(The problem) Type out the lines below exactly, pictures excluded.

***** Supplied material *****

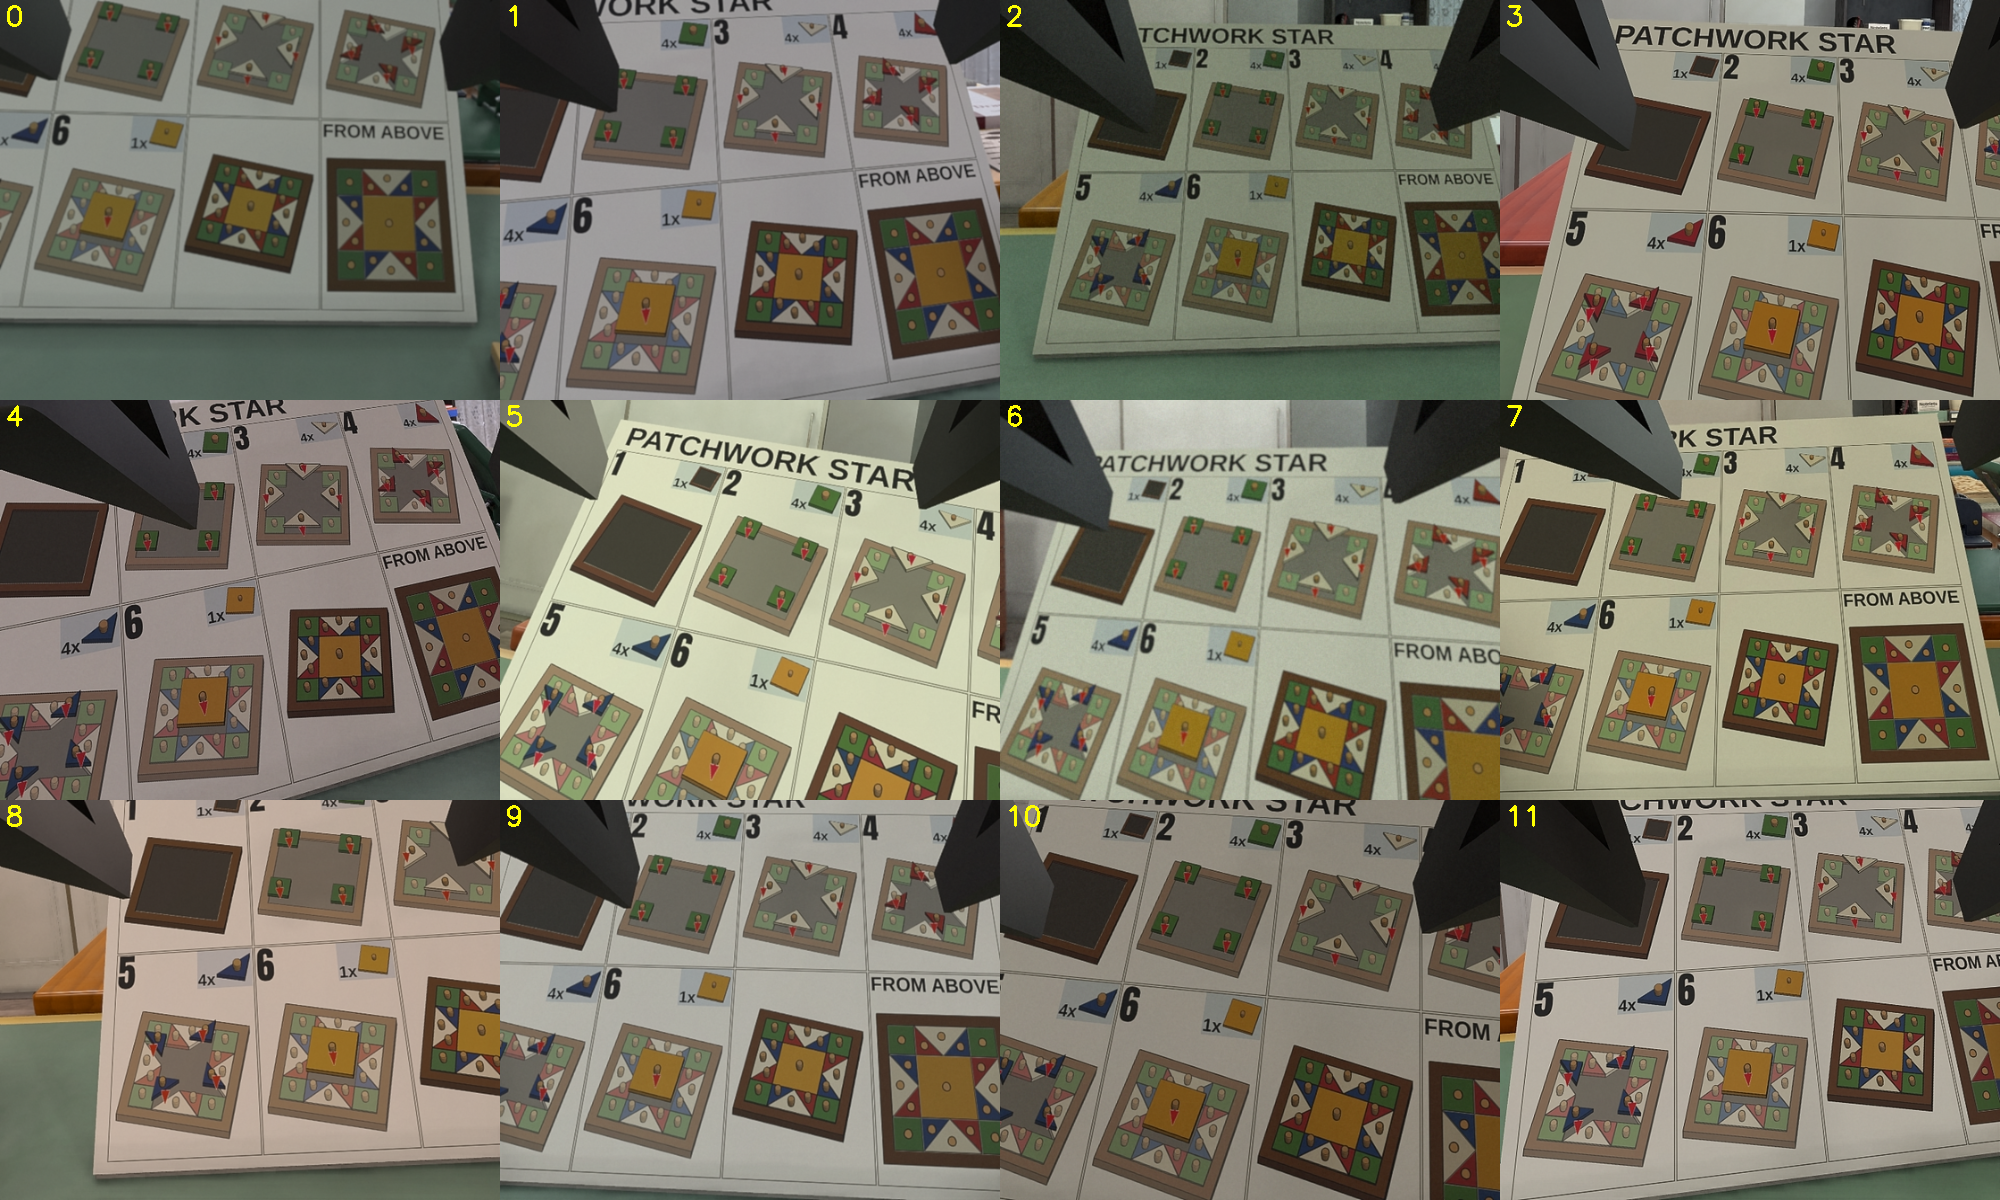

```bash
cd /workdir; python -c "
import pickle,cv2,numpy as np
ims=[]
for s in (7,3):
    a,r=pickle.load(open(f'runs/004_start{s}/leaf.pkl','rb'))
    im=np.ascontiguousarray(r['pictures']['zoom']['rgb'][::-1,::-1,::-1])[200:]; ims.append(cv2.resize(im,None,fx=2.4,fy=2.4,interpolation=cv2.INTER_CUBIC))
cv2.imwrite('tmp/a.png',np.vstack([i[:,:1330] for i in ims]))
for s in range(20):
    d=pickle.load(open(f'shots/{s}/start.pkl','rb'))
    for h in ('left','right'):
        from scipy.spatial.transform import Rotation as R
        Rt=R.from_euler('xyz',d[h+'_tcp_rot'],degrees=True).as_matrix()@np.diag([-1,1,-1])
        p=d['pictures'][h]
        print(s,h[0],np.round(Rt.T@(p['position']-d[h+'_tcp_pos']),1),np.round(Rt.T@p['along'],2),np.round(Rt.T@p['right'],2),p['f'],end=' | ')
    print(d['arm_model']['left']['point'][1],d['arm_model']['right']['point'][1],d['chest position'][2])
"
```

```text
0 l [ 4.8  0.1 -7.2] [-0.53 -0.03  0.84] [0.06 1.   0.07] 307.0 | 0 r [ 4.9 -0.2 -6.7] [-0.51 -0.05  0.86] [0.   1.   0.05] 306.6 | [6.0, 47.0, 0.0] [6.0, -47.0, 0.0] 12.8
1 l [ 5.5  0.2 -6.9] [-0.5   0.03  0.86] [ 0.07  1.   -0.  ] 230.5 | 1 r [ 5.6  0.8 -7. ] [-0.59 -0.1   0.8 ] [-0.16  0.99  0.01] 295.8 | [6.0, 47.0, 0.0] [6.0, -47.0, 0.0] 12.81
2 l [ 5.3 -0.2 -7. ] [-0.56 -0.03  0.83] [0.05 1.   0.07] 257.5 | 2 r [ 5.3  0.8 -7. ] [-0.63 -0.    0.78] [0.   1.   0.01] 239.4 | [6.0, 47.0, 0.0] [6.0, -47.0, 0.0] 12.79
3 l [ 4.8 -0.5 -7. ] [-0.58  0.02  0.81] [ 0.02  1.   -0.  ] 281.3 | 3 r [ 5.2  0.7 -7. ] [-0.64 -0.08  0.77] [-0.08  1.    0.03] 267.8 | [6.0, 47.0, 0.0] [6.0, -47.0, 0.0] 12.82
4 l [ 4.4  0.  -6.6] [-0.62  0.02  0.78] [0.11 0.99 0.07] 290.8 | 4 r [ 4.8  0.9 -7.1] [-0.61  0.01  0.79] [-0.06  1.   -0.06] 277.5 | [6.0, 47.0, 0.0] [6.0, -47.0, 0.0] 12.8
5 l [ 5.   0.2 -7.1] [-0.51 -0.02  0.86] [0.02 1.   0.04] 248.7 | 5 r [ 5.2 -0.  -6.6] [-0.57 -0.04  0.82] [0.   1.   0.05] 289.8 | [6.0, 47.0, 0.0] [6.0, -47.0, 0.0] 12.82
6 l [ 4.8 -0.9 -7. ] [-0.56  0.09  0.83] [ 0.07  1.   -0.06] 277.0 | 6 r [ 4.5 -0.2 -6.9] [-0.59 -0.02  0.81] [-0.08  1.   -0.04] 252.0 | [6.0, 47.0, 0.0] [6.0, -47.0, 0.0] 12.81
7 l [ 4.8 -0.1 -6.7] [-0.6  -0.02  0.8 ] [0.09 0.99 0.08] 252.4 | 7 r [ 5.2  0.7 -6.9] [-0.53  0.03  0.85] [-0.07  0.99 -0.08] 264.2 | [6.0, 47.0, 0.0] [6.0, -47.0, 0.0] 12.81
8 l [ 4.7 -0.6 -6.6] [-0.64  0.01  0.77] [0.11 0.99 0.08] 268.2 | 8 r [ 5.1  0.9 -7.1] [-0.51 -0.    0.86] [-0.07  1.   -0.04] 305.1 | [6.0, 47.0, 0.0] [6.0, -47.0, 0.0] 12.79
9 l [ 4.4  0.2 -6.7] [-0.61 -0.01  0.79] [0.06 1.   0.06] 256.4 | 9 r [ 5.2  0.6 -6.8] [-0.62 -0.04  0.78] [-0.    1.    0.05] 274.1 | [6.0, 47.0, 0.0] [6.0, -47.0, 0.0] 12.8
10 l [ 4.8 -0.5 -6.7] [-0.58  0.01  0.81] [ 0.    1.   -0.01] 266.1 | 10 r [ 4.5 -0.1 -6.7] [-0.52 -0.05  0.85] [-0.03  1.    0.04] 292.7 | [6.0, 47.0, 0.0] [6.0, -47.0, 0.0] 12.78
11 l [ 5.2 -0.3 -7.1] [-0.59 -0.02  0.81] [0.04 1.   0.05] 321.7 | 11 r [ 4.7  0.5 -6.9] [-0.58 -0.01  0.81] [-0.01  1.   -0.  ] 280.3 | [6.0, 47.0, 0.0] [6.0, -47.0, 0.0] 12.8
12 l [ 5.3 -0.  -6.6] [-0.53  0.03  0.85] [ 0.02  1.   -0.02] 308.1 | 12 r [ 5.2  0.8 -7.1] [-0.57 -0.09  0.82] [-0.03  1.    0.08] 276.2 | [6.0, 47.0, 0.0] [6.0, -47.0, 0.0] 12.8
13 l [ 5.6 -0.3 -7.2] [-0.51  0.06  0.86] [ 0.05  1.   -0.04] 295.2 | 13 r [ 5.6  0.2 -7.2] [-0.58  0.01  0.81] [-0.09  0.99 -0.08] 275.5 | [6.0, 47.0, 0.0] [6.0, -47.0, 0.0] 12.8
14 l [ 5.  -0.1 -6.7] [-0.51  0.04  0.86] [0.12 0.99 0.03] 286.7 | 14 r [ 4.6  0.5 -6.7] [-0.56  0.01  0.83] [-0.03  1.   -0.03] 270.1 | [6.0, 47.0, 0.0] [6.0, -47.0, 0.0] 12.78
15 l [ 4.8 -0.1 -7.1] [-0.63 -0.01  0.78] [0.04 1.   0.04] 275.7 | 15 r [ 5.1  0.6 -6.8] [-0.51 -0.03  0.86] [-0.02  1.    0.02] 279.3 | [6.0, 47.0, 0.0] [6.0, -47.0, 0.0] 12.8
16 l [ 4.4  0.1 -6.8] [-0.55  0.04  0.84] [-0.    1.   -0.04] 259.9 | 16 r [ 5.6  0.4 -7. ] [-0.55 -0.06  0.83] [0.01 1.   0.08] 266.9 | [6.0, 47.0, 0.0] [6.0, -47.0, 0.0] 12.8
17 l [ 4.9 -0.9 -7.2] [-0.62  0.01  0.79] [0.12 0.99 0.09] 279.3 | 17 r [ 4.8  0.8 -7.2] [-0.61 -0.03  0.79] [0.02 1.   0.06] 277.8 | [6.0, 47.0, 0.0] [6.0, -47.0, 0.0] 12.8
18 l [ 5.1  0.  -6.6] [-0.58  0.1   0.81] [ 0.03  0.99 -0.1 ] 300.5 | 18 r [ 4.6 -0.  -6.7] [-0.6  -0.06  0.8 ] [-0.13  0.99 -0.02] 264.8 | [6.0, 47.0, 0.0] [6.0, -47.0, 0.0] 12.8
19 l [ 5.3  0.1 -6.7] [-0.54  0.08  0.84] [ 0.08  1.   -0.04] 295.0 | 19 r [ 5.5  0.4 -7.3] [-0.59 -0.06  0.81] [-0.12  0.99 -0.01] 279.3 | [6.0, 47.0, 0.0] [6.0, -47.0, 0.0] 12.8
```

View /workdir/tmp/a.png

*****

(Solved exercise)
```bash
cd /workdir; python -c "
import pickle,cv2,numpy as np
ims=[]
for s in (7,3):
    a,r=pickle.load(open(f'runs/004_start{s}/leaf.pkl','rb'))
    im=np.ascontiguousarray(r['pictures']['zoom']['rgb'][::-1,::-1,::-1])[200:]; ims.append(cv2.resize(im,None,fx=2.4,fy=2.4,interpolation=cv2.INTER_CUBIC))
cv2.imwrite('tmp/a.png',np.vstack([i[:,:1330] for i in ims]))
for s in range(20):
    d=pickle.load(open(f'shots/{s}/start.pkl','rb'))
    for h in ('left','right'):
        from scipy.spatial.transform import Rotation as R
        Rt=R.from_euler('xyz',d[h+'_tcp_rot'],degrees=True).as_matrix()@np.diag([-1,1,-1])
        p=d['pictures'][h]
        print(s,h[0],np.round(Rt.T@(p['position']-d[h+'_tcp_pos']),1),np.round(Rt.T@p['along'],2),np.round(Rt.T@p['right'],2),p['f'],end=' | ')
    print(d['arm_model']['left']['point'][1],d['arm_model']['right']['point'][1],d['chest position'][2])
"
```

```text
0 l [ 4.8  0.1 -7.2] [-0.53 -0.03  0.84] [0.06 1.   0.07] 307.0 | 0 r [ 4.9 -0.2 -6.7] [-0.51 -0.05  0.86] [0.   1.   0.05] 306.6 | [6.0, 47.0, 0.0] [6.0, -47.0, 0.0] 12.8
1 l [ 5.5  0.2 -6.9] [-0.5   0.03  0.86] [ 0.07  1.   -0.  ] 230.5 | 1 r [ 5.6  0.8 -7. ] [-0.59 -0.1   0.8 ] [-0.16  0.99  0.01] 295.8 | [6.0, 47.0, 0.0] [6.0, -47.0, 0.0] 12.81
2 l [ 5.3 -0.2 -7. ] [-0.56 -0.03  0.83] [0.05 1.   0.07] 257.5 | 2 r [ 5.3  0.8 -7. ] [-0.63 -0.    0.78] [0.   1.   0.01] 239.4 | [6.0, 47.0, 0.0] [6.0, -47.0, 0.0] 12.79
3 l [ 4.8 -0.5 -7. ] [-0.58  0.02  0.81] [ 0.02  1.   -0.  ] 281.3 | 3 r [ 5.2  0.7 -7. ] [-0.64 -0.08  0.77] [-0.08  1.    0.03] 267.8 | [6.0, 47.0, 0.0] [6.0, -47.0, 0.0] 12.82
4 l [ 4.4  0.  -6.6] [-0.62  0.02  0.78] [0.11 0.99 0.07] 290.8 | 4 r [ 4.8  0.9 -7.1] [-0.61  0.01  0.79] [-0.06  1.   -0.06] 277.5 | [6.0, 47.0, 0.0] [6.0, -47.0, 0.0] 12.8
5 l [ 5.   0.2 -7.1] [-0.51 -0.02  0.86] [0.02 1.   0.04] 248.7 | 5 r [ 5.2 -0.  -6.6] [-0.57 -0.04  0.82] [0.   1.   0.05] 289.8 | [6.0, 47.0, 0.0] [6.0, -47.0, 0.0] 12.82
6 l [ 4.8 -0.9 -7. ] [-0.56  0.09  0.83] [ 0.07  1.   -0.06] 277.0 | 6 r [ 4.5 -0.2 -6.9] [-0.59 -0.02  0.81] [-0.08  1.   -0.04] 252.0 | [6.0, 47.0, 0.0] [6.0, -47.0, 0.0] 12.81
7 l [ 4.8 -0.1 -6.7] [-0.6  -0.02  0.8 ] [0.09 0.99 0.08] 252.4 | 7 r [ 5.2  0.7 -6.9] [-0.53  0.03  0.85] [-0.07  0.99 -0.08] 264.2 | [6.0, 47.0, 0.0] [6.0, -47.0, 0.0] 12.81
8 l [ 4.7 -0.6 -6.6] [-0.64  0.01  0.77] [0.11 0.99 0.08] 268.2 | 8 r [ 5.1  0.9 -7.1] [-0.51 -0.    0.86] [-0.07  1.   -0.04] 305.1 | [6.0, 47.0, 0.0] [6.0, -47.0, 0.0] 12.79
9 l [ 4.4  0.2 -6.7] [-0.61 -0.01  0.79] [0.06 1.   0.06] 256.4 | 9 r [ 5.2  0.6 -6.8] [-0.62 -0.04  0.78] [-0.    1.    0.05] 274.1 | [6.0, 47.0, 0.0] [6.0, -47.0, 0.0] 12.8
10 l [ 4.8 -0.5 -6.7] [-0.58  0.01  0.81] [ 0.    1.   -0.01] 266.1 | 10 r [ 4.5 -0.1 -6.7] [-0.52 -0.05  0.85] [-0.03  1.    0.04] 292.7 | [6.0, 47.0, 0.0] [6.0, -47.0, 0.0] 12.78
11 l [ 5.2 -0.3 -7.1] [-0.59 -0.02  0.81] [0.04 1.   0.05] 321.7 | 11 r [ 4.7  0.5 -6.9] [-0.58 -0.01  0.81] [-0.01  1.   -0.  ] 280.3 | [6.0, 47.0, 0.0] [6.0, -47.0, 0.0] 12.8
12 l [ 5.3 -0.  -6.6] [-0.53  0.03  0.85] [ 0.02  1.   -0.02] 308.1 | 12 r [ 5.2  0.8 -7.1] [-0.57 -0.09  0.82] [-0.03  1.    0.08] 276.2 | [6.0, 47.0, 0.0] [6.0, -47.0, 0.0] 12.8
13 l [ 5.6 -0.3 -7.2] [-0.51  0.06  0.86] [ 0.05  1.   -0.04] 295.2 | 13 r [ 5.6  0.2 -7.2] [-0.58  0.01  0.81] [-0.09  0.99 -0.08] 275.5 | [6.0, 47.0, 0.0] [6.0, -47.0, 0.0] 12.8
14 l [ 5.  -0.1 -6.7] [-0.51  0.04  0.86] [0.12 0.99 0.03] 286.7 | 14 r [ 4.6  0.5 -6.7] [-0.56  0.01  0.83] [-0.03  1.   -0.03] 270.1 | [6.0, 47.0, 0.0] [6.0, -47.0, 0.0] 12.78
15 l [ 4.8 -0.1 -7.1] [-0.63 -0.01  0.78] [0.04 1.   0.04] 275.7 | 15 r [ 5.1  0.6 -6.8] [-0.51 -0.03  0.86] [-0.02  1.    0.02] 279.3 | [6.0, 47.0, 0.0] [6.0, -47.0, 0.0] 12.8
16 l [ 4.4  0.1 -6.8] [-0.55  0.04  0.84] [-0.    1.   -0.04] 259.9 | 16 r [ 5.6  0.4 -7. ] [-0.55 -0.06  0.83] [0.01 1.   0.08] 266.9 | [6.0, 47.0, 0.0] [6.0, -47.0, 0.0] 12.8
17 l [ 4.9 -0.9 -7.2] [-0.62  0.01  0.79] [0.12 0.99 0.09] 279.3 | 17 r [ 4.8  0.8 -7.2] [-0.61 -0.03  0.79] [0.02 1.   0.06] 277.8 | [6.0, 47.0, 0.0] [6.0, -47.0, 0.0] 12.8
18 l [ 5.1  0.  -6.6] [-0.58  0.1   0.81] [ 0.03  0.99 -0.1 ] 300.5 | 18 r [ 4.6 -0.  -6.7] [-0.6  -0.06  0.8 ] [-0.13  0.99 -0.02] 264.8 | [6.0, 47.0, 0.0] [6.0, -47.0, 0.0] 12.8
19 l [ 5.3  0.1 -6.7] [-0.54  0.08  0.84] [ 0.08  1.   -0.04] 295.0 | 19 r [ 5.5  0.4 -7.3] [-0.59 -0.06  0.81] [-0.12  0.99 -0.01] 279.3 | [6.0, 47.0, 0.0] [6.0, -47.0, 0.0] 12.8
```

View /workdir/tmp/a.png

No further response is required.